Search and replace in vim is almost identical to sed, so use the same escapes as you would with that:
:%s/\$data\['user'\]/$data['session']/g
Note that you only really need to escape special characters in the search part (the part between the first set of //s). The only character you need to escape in the replace part is the escape character \ itself (which you're not using here).
The [ char has a meaning in regex. It stands for character ranges. The $ char has a meaning too. It stands for end-line anchor. So you have to escape a lot of things. I suggest you to try a little plugin like this or this one and use a visual search.

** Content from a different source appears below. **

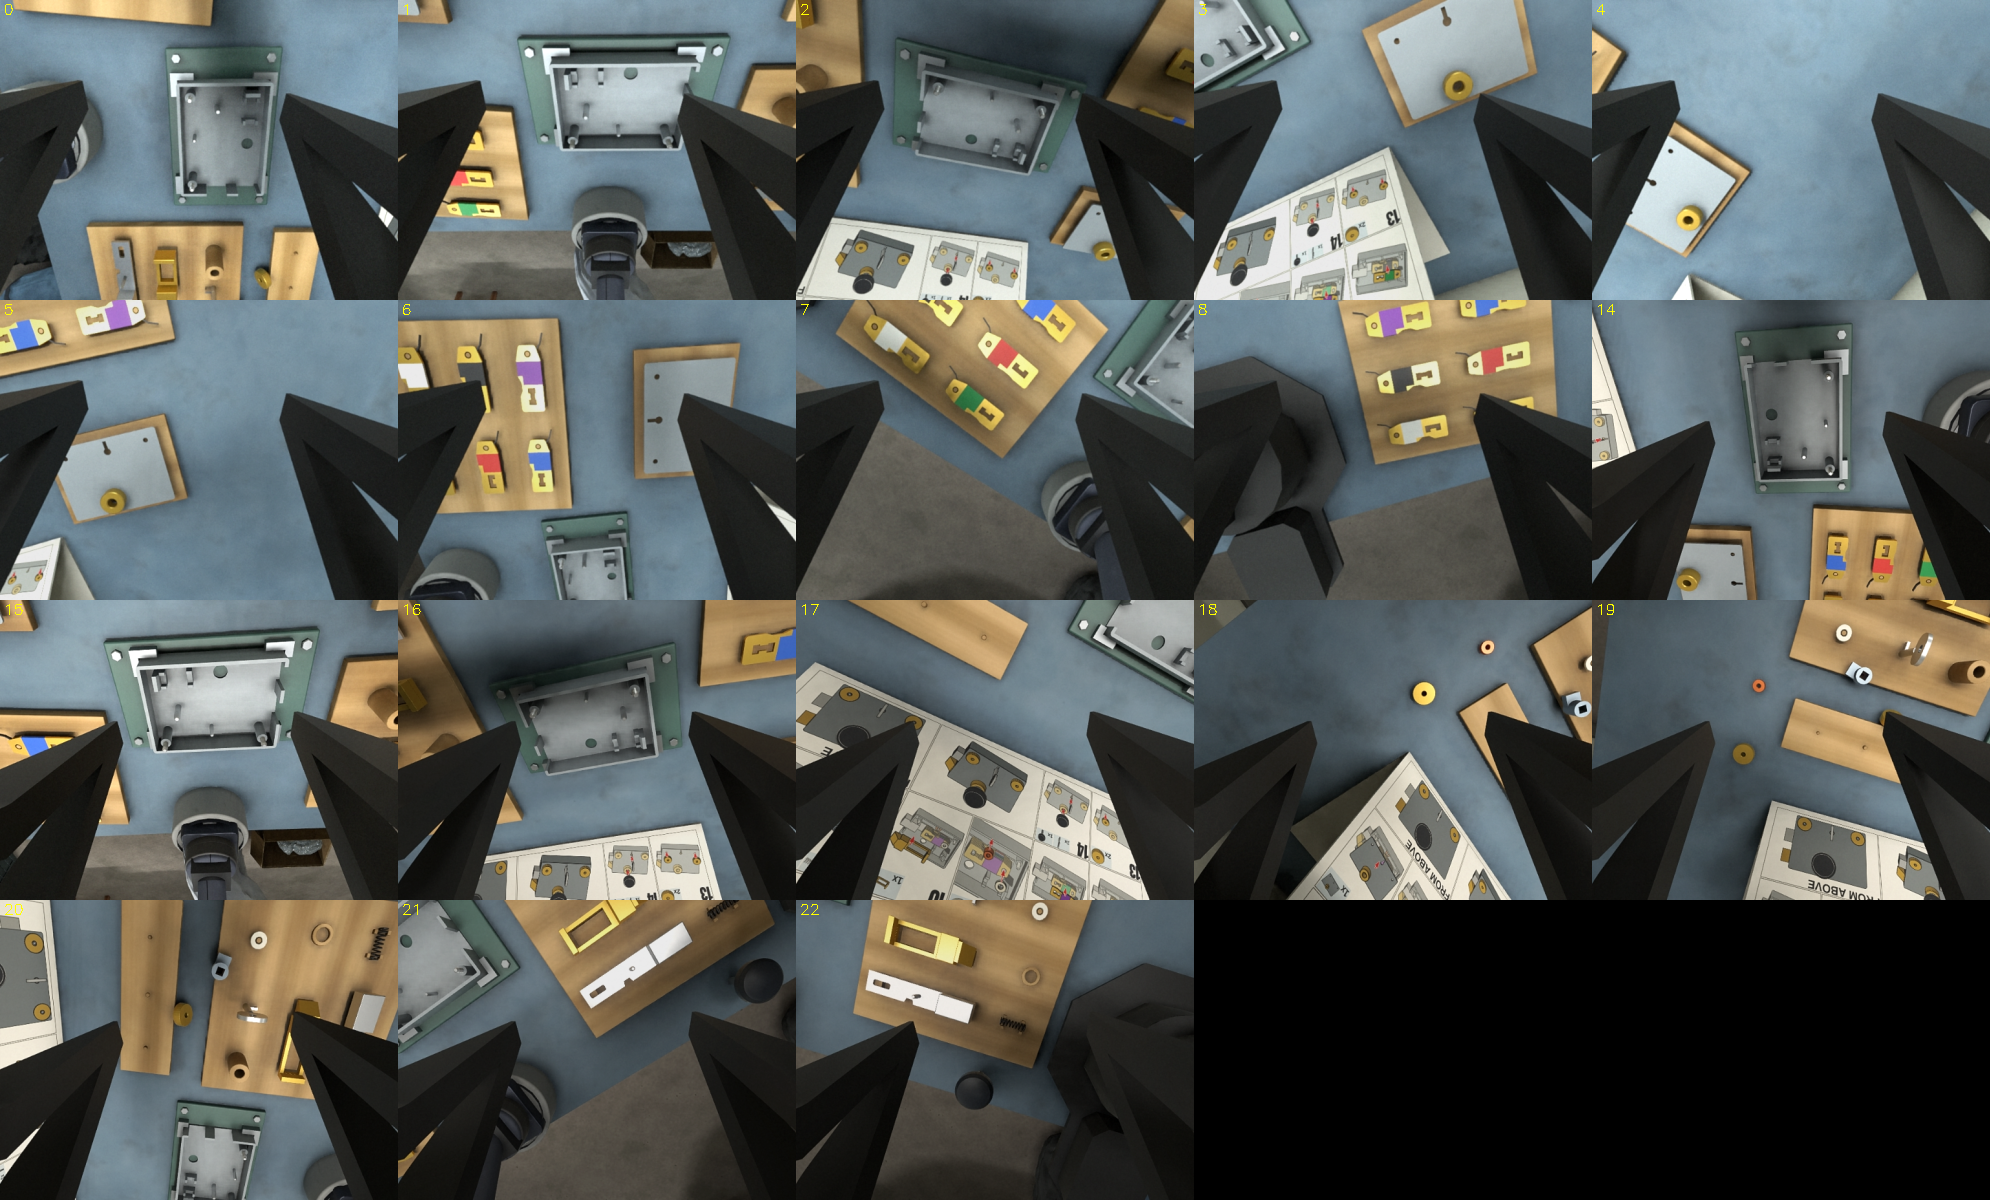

I have a file containing string like this one :
print $hash_xml->{'div'}{'div'}{'div'}[1]...
I want to replace {'div'}{'div'}{'div'}[1] by something else.
So I tried
%s/{'div'}{'div'}{'div'}[1]/by something else/gc
The strings were not found. I though I had to escape the {,},[ and ]
Still string not found.
So I tried to search a single { and it found them.
Then I tried to search {'div'}{'div'}{'div'} and it found it again.

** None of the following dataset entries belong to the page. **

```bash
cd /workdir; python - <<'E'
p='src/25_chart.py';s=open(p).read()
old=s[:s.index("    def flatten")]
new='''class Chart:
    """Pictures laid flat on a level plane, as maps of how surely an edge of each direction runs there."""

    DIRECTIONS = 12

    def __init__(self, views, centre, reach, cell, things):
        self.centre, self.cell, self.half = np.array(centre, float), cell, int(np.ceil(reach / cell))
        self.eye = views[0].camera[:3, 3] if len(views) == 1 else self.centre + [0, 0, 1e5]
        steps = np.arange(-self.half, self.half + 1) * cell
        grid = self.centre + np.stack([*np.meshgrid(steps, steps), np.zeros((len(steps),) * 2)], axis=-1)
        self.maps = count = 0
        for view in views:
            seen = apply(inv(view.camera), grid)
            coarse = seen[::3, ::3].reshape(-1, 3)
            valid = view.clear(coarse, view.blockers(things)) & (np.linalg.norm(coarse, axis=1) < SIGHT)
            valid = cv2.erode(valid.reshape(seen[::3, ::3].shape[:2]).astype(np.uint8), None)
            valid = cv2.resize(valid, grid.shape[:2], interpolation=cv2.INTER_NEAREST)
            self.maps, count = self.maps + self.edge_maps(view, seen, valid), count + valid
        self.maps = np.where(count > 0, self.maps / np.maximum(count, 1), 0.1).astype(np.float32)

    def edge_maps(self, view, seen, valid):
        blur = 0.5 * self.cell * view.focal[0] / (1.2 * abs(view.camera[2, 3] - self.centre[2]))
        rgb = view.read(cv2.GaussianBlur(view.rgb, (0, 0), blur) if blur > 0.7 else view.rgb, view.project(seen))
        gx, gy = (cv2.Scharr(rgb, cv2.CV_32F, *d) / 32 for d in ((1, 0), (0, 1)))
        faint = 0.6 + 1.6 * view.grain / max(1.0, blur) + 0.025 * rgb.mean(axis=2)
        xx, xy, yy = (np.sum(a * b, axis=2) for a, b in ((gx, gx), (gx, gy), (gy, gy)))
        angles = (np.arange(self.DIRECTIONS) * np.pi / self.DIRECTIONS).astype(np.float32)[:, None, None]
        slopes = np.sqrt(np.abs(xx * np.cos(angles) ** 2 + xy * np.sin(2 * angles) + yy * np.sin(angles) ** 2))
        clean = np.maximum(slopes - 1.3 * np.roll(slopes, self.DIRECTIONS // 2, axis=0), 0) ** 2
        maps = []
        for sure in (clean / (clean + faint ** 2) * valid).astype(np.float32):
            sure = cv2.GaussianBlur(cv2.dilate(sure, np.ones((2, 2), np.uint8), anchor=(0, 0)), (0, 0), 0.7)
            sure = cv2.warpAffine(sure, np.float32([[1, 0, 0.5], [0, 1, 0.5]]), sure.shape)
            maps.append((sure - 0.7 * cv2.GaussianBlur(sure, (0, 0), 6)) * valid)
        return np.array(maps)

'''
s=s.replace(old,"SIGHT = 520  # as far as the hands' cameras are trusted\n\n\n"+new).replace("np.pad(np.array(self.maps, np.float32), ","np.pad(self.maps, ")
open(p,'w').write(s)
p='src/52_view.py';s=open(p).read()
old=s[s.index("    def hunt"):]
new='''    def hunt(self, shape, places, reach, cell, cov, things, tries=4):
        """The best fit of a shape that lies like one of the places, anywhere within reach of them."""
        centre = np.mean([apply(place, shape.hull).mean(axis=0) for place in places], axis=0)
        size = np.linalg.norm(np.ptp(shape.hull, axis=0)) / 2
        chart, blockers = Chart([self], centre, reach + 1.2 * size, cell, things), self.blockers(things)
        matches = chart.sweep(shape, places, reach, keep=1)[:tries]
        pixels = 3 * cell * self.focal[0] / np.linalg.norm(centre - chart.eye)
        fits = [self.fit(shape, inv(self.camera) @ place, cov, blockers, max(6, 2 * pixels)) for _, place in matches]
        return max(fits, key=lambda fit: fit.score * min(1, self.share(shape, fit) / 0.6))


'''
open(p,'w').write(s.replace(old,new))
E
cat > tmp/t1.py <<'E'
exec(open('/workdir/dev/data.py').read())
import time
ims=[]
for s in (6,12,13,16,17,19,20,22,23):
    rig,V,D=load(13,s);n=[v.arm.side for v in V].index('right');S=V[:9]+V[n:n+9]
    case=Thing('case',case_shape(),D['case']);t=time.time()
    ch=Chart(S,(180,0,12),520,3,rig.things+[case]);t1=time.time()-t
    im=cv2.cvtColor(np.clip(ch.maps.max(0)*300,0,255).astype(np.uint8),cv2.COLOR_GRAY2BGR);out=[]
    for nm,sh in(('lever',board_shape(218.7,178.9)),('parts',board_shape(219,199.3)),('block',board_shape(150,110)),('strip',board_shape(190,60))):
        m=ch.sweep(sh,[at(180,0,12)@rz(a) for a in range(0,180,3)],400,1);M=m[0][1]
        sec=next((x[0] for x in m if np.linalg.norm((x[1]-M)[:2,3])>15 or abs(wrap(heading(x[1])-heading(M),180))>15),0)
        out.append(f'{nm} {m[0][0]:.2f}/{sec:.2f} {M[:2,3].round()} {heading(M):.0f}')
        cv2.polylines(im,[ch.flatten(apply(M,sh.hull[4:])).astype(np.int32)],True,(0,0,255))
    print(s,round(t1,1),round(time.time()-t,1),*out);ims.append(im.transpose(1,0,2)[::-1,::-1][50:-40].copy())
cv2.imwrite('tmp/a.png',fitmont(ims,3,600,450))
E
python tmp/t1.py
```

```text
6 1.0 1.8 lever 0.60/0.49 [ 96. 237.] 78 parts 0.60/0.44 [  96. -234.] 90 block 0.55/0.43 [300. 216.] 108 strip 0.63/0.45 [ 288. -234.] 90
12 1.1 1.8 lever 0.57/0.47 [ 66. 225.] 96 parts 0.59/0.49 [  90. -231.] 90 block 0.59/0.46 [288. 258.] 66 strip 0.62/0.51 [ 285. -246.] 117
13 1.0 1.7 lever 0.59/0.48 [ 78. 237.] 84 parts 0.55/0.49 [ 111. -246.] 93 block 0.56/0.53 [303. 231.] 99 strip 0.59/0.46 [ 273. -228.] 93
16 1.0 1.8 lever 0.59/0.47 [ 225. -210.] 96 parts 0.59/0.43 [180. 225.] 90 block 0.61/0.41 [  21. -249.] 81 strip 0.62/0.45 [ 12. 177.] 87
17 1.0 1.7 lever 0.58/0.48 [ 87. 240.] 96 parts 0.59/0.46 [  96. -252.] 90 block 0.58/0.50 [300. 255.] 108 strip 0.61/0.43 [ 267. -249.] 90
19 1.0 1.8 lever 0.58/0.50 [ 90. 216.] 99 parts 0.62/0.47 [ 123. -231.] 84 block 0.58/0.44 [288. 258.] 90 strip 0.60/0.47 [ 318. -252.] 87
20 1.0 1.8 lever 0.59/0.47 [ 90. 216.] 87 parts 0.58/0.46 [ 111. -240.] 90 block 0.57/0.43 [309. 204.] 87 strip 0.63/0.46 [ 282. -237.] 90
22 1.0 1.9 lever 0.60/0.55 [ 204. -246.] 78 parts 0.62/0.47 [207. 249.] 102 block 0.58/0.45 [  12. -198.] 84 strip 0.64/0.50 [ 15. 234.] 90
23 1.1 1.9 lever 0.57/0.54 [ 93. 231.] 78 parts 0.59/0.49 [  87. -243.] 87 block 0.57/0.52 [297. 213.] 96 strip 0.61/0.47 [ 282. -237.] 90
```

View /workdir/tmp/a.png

Then {'div'}{'div'}{'div'}[1 was still found.
To find {'div'}{'div'}{'div'}[1]
I had to use %s/{'div'}{'div'}{'div'}[1\]
Why ?
vim 7.3 on Linux
The [] are used in regular expressions to wrap a range of acceptable characters.
When both are supplied unescaped, vim is treating the search string as a regex.
So when you leave it out, or escape the final character, vim cannot interpret a single bracket in a regex context, so does a literal search (basically the best it can do given the search string).
Personally, I would escape the opening and closing square brace to ensure that the meaning is clear.
That's because the [ and ] characters are used to build the search pattern.
See :h pattern and use the help file pattern.txt to try the following experiment:
Searching for the "[9-0]" pattern (without quotes) using /[0-9] will match every digit from 0 to 9 individually (see :h \[)
Now, if you try /\[0-9] or /[0-9\] you will match the whole pattern: a zero, an hyphen and a nine inside square brackets. That's because when you escape one of [ or ] the operator [*] ceases to exist.
Using your search pattern, /{'div'}{'div'}{'div'}[1\] and /{'div'}{'div'}{'div'}\[1] should match the same pattern which is the one you want, while /{'div'}{'div'}{'div'}[1] matches the string {'div'}{'div'}{'div'}1.
In order to avoid being caught by these special characters in regular expressions, you can try using the very magic flag.
E.g.:
:%s/\V{'div'}[1]/replacement/
Notice the \V flag at the beginning of the line.
Because the square brackets mean that vim thinks you're looking for any of the characters inside. This is known as a 'character class'. By escaping either of the square brackets it lets vim know that you're looking for the literal square string ending with '[1]'.
Ideally you should write your expression as:
%s/{'div'}{'div'}{'div'}\[1\]/replacement string/
to ensure that the meaning is completely clear.